Hoes and the First Farmers on Lithuanian Territory: from Hoe to Ard
Volume 26 (2019), pp. 66–79
Pub. online: 5 December 2019
Type: Article
Open Access
Received
1 October 2019
1 October 2019
Revised
15 October 2019
15 October 2019
Accepted
22 November 2019
22 November 2019
Published
5 December 2019
5 December 2019
Abstract
A hoe is a hand tool which appeared in Lithuania in post-glacial times together with the first population.

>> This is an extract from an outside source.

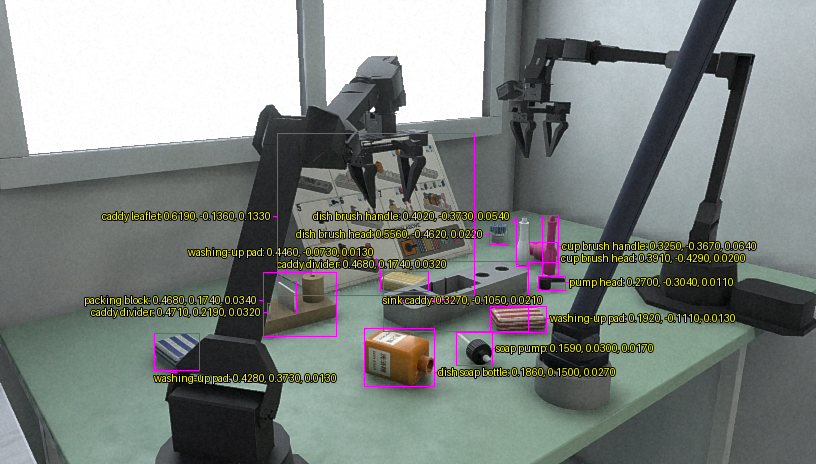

Later, in the Mesolithic, the hoe became a universal tool used for versatile foraging purposes. Only antler hoes are known from these periods. The same function of hoes continued into the Neolithic/Bronze Age, with the only difference that their shapes changed, adapting to new work related to the cultivation of the first crops. In the Neolithic, stone and wooden hoes appeared along with antler hoes. In the Bronze Age, the function of hoes remained the same as in earlier times, but their wider use was related to hoefarming. The shape of hoes was changing, especially of snake-head hoes, which could be used for various ritual ceremonies. Only in the Middle to Late Bronze Age did the Neolithisation process come to an end, with the development of slash-and-burn agriculture and the domestication of animals. The first horn ards appeared in the Late Bronze Age.